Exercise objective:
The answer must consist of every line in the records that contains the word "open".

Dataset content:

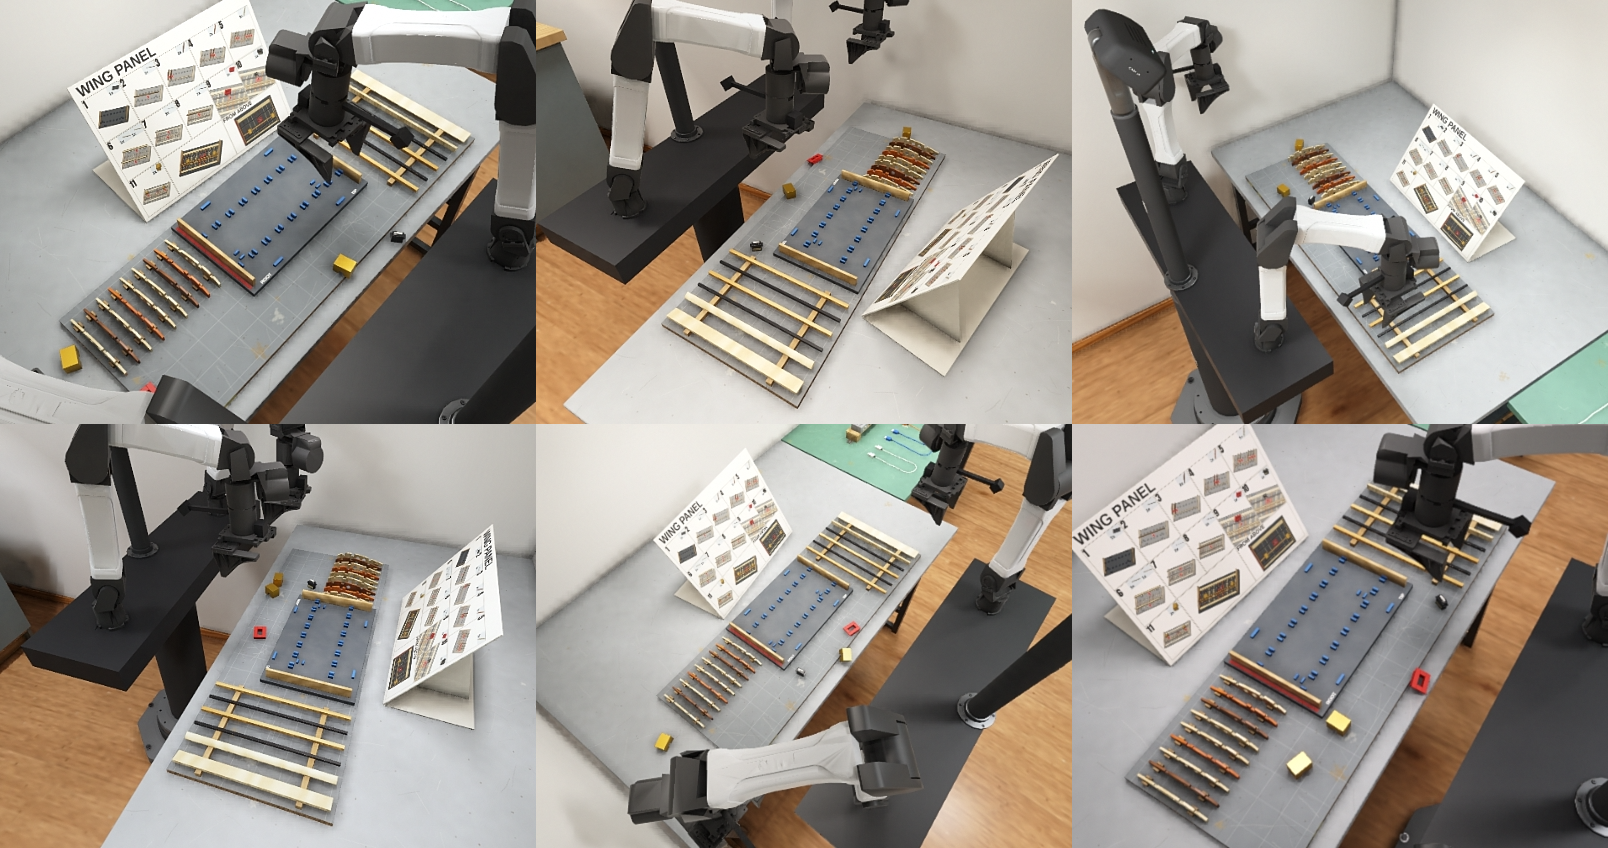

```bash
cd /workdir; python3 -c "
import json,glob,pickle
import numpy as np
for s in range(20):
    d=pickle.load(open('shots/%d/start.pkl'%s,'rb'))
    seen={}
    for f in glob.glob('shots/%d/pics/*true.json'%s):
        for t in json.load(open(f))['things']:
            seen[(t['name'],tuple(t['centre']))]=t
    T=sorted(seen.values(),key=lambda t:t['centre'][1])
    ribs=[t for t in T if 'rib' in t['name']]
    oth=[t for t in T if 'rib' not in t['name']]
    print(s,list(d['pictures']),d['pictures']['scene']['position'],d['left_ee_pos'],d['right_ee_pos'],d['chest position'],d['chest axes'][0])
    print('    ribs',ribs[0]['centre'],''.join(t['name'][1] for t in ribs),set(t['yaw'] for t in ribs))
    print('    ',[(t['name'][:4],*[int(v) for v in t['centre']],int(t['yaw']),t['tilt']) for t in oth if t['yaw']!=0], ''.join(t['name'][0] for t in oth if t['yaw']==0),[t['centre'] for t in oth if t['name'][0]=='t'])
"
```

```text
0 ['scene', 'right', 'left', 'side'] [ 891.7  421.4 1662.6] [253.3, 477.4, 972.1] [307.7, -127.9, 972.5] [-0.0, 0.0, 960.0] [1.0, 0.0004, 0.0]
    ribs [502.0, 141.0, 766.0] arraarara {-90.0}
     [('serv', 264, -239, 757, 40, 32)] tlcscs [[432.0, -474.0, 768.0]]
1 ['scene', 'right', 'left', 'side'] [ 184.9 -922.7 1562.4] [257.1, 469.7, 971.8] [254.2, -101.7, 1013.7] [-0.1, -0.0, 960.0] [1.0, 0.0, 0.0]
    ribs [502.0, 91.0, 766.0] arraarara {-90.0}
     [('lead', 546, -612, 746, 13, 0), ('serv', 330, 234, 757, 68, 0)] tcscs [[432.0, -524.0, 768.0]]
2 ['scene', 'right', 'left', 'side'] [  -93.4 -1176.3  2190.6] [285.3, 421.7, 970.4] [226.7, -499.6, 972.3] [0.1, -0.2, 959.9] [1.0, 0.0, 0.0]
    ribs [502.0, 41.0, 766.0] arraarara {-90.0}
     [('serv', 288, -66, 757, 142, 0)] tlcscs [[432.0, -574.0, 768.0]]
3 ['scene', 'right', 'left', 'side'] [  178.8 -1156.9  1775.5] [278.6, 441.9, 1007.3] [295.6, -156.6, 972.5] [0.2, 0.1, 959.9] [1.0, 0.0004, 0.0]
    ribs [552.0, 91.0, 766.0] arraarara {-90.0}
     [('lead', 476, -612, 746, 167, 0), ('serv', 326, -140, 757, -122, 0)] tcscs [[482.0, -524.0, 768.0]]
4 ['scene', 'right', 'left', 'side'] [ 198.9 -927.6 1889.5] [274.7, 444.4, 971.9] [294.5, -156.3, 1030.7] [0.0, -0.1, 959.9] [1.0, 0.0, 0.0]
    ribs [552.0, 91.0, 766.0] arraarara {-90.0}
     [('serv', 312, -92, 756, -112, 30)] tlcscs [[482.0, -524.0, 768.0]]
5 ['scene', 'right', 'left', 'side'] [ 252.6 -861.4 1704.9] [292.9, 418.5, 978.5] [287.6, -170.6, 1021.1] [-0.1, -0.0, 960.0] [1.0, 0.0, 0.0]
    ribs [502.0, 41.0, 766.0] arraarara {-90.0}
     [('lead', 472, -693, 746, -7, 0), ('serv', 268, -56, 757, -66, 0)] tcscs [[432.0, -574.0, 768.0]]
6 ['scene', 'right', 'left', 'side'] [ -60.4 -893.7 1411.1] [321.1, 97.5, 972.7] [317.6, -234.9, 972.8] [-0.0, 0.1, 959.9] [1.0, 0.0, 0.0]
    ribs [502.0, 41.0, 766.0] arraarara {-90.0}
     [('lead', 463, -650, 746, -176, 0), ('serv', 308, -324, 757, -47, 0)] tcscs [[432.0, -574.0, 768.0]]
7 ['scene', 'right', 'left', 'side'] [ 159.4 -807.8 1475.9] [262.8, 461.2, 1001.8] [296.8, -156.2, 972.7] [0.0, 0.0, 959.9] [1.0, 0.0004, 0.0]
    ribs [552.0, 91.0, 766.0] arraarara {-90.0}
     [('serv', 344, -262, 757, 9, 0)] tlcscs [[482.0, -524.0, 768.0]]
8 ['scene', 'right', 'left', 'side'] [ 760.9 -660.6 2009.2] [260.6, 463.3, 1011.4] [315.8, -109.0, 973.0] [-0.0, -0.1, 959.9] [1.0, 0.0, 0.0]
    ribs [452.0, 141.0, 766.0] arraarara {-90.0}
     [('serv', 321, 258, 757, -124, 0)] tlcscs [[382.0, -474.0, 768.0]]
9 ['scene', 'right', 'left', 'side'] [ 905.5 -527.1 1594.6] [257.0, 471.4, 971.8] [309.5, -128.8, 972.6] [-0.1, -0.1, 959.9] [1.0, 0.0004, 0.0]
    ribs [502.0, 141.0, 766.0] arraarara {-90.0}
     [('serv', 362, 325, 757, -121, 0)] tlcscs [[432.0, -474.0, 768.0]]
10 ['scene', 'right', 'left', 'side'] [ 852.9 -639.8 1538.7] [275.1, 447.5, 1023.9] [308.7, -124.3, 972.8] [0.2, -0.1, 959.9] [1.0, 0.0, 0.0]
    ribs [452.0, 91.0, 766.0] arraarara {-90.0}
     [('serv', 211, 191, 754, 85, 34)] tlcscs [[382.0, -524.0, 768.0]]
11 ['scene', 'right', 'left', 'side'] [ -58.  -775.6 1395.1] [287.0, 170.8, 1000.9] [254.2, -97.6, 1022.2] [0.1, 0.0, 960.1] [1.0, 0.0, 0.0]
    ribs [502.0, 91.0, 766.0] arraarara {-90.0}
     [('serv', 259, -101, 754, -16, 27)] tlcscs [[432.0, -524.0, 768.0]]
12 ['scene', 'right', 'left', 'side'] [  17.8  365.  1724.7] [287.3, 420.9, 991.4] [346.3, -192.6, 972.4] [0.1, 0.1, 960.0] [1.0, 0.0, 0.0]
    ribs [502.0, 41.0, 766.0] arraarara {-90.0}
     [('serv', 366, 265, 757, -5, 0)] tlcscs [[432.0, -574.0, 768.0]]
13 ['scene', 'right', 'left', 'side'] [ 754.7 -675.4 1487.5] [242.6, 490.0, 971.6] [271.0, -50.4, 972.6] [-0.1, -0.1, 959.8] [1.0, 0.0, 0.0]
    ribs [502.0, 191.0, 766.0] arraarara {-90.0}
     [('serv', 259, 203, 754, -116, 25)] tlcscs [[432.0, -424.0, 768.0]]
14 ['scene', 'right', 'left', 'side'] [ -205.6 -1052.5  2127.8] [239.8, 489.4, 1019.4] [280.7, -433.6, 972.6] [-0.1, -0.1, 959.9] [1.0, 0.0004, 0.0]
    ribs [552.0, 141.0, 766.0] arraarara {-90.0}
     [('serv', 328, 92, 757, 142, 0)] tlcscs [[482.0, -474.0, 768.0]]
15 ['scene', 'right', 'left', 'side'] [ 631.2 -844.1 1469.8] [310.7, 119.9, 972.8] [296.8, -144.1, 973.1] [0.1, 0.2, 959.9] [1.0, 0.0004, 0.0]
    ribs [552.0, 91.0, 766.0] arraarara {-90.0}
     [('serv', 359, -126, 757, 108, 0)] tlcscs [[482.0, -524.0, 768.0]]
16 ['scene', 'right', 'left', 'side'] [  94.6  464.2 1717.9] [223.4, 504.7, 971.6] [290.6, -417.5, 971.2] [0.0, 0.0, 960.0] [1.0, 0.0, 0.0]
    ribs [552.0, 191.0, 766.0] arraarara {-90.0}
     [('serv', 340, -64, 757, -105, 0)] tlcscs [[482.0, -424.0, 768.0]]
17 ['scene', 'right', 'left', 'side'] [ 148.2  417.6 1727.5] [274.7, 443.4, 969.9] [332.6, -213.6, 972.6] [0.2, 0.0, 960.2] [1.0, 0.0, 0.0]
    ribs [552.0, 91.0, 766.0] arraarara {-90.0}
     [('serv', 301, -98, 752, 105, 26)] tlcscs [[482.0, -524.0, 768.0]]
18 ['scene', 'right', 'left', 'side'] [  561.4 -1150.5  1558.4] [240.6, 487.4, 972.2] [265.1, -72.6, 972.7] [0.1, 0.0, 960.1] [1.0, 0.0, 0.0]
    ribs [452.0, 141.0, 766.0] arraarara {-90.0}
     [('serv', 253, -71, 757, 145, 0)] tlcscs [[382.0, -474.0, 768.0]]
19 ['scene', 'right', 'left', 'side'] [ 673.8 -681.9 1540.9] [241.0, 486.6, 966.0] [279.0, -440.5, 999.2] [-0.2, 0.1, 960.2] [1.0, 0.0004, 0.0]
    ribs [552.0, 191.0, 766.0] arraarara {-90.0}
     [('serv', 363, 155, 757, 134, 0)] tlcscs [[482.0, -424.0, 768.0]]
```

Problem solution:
    d=pickle.load(open('shots/%d/start.pkl'%s,'rb'))
        for t in json.load(open(f))['things']:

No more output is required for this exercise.